Peta sebaran kasus covid-19 di Kabupaten Malang (Foto : Istimewa)
Peta sebaran kasus covid-19 di Kabupaten Malang (Foto : Istimewa)

MALANGTIMES - Memasuki pekan kedua transisi New Normal Life, jumlah pasien terkonfirmasi covid-19 di Kabupaten Malang kembali bertambah. Sehari sebelumnya pada Kamis (11/6/2020) hanya 110 kasus, namun hari ini Jumat (12/6/2020) jumlah pasien covid-19 bertambah menjadi 117 kasus. 

”Tambah 7 orang (kasus covid-19), penambahan itu tetap didominasi dari klaster Malang Utara. Tapi ada 2 (dari penambahan tersebut) yang tidak berasal dari Malang Utara,” ungkap Kepala Dinas Kesehatan (Kadinkes) Kabupaten Malang, Arbani Mukti Wibowo, saat dikonfirmasi awak media, Jumat (12/6/2020) sore. 

Baca Juga : Tambah Satu, Pasien Sembuh Covid-19 di Kota Batu Jadi 5 Orang

Dijelaskan Arbani, dari penambahan 7 kasus positif covid-19 tersebut, 5 di antaranya berasal dari Kecamatan Singosari. Sedangkan 2 sisanya, 1 pasien di antaranya berasal dari Malang Timur yakni Kecamatan Tumpang. Kemudian 1 pasien lainnya dari Malang Selatan yaitu Kecamatan Donomulyo. 

”Kalau 1 pasien dari Donomulyo itu, informasinya yang bersangkutan masih dirawat di Rumah Sakit,” sambung Arbani. 

Atas adanya penambahan jumlah pasien tersebut, Dinkes Kabupaten Malang langsung melakukan upaya tracing. Hasilnya, ada salah satu anggota keluarga dari pasien asal Kecamatan Donomulyo yang dinyatakan reaktif covid-19. 

”Dari 4 anggota keluarganya (pasien asal Kecamatan Donomulyo) ada salah satunya yang menunjukkan hasil rapid test yang reaktif (Covid-19),” ungkap Arbani. 

Saat ini, lanjut Arbani, 1 anggota keluarga yang reaktif covid-19 tersebut sudah disarankan untuk melakukan isolasi mandiri sembari menunggu dilakukannya test swab. 

”Satu orang yang reaktif tadi sudah diarahkan untuk menjalani isolasi mandiri secara personal, sedangkan anggota keluarga yang lain membantunya agar tidak keluar kamar selama 14 hari,” ucap Arbani. 

Guna meminimalisir adanya penambahan jumlah kasus positif covid-19, Arbani mengaku jika pihaknya sudah berkoordinasi dengan pihak rumah sakit dan dokter penanggung jawab yang merawat pasien covid-19.  
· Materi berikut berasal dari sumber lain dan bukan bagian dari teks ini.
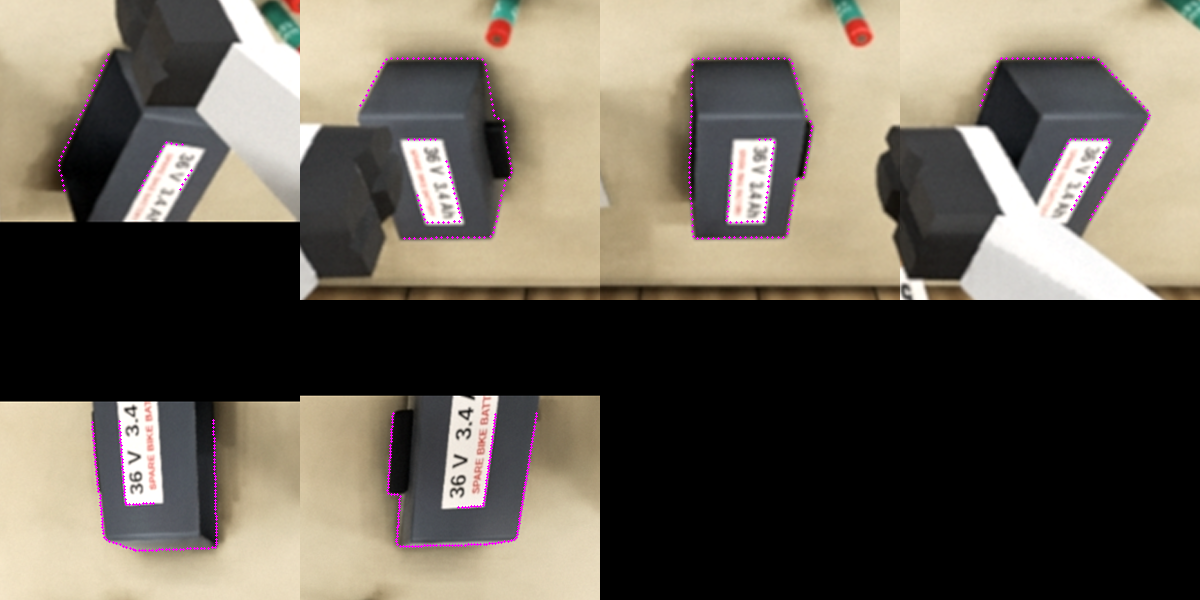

Baca Juga : Terus Meningkat, Sehari Kota Malang Catat 12 Tambahan Pasien Positif Covid-19

Di mana, dalam koordinasinya, Arbani menginstruksikan apabila ada pasien positif yang sudah tidak dirawat di rumah sakit, untuk diarahkan agar menjalani isolasi di Rusunawa ASN. 

”Apabila ada pasien konfirm positif yang mau keluar rumah sakit, saya minta untuk segera koordinasi dengan Dinkes atau puskesmas langsung. Apabila statusnya belum negatif (covid-19), yang bersangkutan sebaiknya diberi edukasi untuk dikirim ke rusunawa guna menjalani perawatan,” tutup Arbani. 

Perlu diketahui, merujuk pada data yang dihimpun Dinkes Kabupaten Malang, dari 117 kasus positif sebanyak 43 di antaranya dinyatakan sembuh. Kemudian pasien positif covid-19 yang dinyatakan meninggal dunia ada 18 pasien.